Épistémologie et ontologie chez Freitag
Le projet général de l’œuvre de
Michel Freitag est de «(…) mettre en lumière le caractère dialectique de
la réalité qui forme l’objet des sciences sociales (…)» (2006).
Son œuvre se veut une théorie générale de la société laquelle
prend forme dans une sociologie dialectique. Une œuvre qui s’inscrit en
filiation avec Hegel et Marx ainsi qu’avec les approches: phénoménologiques, compréhensives,
interprétatives; herméneutiques. Ce qui signifie, au plan méthodologique, une
analyse simultanée des structures et de l’expérience des acteurs. Son œuvre
s’inscrit aussi dans la tradition des humanités et des sciences de l’esprit en
développant une connaissance où se conjuguent tout à la fois connaissances
empiriques; synthèse théorique; critique de la réalité sociale.
Une œuvre à la posture
épistémologique singulière qui se traduit par le refus de la coupure
épistémologique typique du positivisme et de son avatar actuel le
postpositivisme. Pour Freitag il n’y a pas de démarcation radicale entre
science et sens commun. Le savoir sociologique se déploie dans le même champ
ontologique que les autres pratiques sociales. Ce qui ne conduit pas à annuler
la spécificité du regard sociologique. L’interprétation et la pratique
sociologiques (comme pour les SHS en général)
ne sont pas en extériorité par rapport à la société de sorte que, pour
Freitag, la théorie est un moment de la praxis. La compréhension dans son œuvre
associe donc à la fois la critique au sens kantien (laquelle se centre sur les
conditions de possibilité de la connaissance scientifique) et la critique au
sens hégélien ou marxien (laquelle se centre sur la dénonciation des formes de
domination et d’aliénation socio-historiques) dans une visée d’émancipation.
Freitag assume pleinement une posture
historiciste. C’est-à-dire un historicisme qui n’est pas téléologisme à sa voir
qu’il développe une vision de l’histoire qui s’inscrit contre toute forme
d’évolutionnisme. Il s’agit en fait d’une vision de l’histoire qui considère que
le développement historique ne s’opère pas n’importe comment. De manière
rétrospective, il est possible de reconstruire les développements historiques
et d’en saisir la logique interne. Cependant, cette reconstruction ne répond en
rien à une «nécessité historique» comme c’est le cas dans les visions
évolutionniste ou téléologique de l’histoire. C’est dire qu’en matière
d’histoire, les possibles sont toujours possibles.
Par ailleurs, Freitag adopte une ontologie ouverte à la contingence. Tout en intégrant la
contingence, il précise que, dans l’histoire humaine, les choses n’arrivent pas
n’importe comment. Il y a un pourquoi à ce qui advient dans l’histoire même si
ce qui advient n’est pas nécessaire. Dit autrement, ce qui existe aurait pu ne
pas exister ou aurait pu exister autrement. Mais, ce qui vient à l’existence
peut être saisi par une visée herméneutique car il n’arrive pas par pur hasard.

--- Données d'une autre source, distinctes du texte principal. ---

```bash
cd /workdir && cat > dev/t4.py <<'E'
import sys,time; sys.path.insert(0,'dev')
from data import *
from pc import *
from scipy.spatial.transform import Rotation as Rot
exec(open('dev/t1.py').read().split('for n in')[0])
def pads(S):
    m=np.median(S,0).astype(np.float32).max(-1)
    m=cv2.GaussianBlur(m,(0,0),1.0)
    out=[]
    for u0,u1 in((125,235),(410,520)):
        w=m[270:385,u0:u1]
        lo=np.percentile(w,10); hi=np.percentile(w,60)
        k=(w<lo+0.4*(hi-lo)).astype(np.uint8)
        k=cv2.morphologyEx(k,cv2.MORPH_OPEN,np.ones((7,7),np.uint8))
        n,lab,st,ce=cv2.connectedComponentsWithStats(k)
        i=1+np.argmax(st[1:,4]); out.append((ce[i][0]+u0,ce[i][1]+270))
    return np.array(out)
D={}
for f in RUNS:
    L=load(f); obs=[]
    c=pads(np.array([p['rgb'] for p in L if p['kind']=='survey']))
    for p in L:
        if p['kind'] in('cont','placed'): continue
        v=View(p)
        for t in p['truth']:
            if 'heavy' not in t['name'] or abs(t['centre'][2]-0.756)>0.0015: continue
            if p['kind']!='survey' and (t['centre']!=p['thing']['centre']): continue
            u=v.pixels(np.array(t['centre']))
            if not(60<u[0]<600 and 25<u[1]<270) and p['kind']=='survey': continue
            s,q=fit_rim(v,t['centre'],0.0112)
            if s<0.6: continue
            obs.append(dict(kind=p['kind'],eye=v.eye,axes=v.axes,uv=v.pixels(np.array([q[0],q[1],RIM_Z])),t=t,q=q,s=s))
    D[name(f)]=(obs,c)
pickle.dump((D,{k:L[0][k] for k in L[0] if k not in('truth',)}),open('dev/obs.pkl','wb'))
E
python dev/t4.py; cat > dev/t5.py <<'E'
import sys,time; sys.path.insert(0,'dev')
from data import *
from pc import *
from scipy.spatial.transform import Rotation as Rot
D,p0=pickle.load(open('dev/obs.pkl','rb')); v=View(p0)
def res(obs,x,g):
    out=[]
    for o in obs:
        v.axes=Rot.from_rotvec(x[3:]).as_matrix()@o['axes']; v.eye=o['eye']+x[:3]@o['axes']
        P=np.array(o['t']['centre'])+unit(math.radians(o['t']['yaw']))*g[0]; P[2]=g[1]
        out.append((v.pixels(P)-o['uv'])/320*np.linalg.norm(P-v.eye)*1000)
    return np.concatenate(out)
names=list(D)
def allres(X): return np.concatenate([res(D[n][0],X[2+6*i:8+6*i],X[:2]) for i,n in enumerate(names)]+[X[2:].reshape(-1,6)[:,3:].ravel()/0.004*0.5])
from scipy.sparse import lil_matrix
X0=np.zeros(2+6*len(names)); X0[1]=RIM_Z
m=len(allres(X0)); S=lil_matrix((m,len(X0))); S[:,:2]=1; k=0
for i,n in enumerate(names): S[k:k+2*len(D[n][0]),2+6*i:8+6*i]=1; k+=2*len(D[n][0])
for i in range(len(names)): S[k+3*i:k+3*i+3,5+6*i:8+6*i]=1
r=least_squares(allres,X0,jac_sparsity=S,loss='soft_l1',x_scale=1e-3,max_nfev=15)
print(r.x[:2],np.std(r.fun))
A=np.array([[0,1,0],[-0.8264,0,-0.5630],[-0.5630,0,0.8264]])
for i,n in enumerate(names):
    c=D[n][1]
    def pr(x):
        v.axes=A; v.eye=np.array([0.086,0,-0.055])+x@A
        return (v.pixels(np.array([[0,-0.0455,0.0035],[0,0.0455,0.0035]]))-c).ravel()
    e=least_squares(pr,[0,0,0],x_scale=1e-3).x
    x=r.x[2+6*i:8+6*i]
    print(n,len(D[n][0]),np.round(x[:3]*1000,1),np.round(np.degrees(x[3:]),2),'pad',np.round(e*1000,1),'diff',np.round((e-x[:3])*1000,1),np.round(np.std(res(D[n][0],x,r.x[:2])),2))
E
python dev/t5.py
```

En schématisant, on peut dire que
son œuvre comporte trois dimensions : le questionnement philosophique; l’analyse
sociologique; l’engagement normatif. Cette triple dimension le conduit à proposer
une critique de l’évolution des sciences humaines et sociales. Selon lui, de nos jours, les sciences
humaines et sociales (SHS) sont le plus souvent réduites à produire des
connaissances dans une perspective opérationnelle («problem solving»). Elles
perdent alors leur capacité de distance critique et de synthèse générale.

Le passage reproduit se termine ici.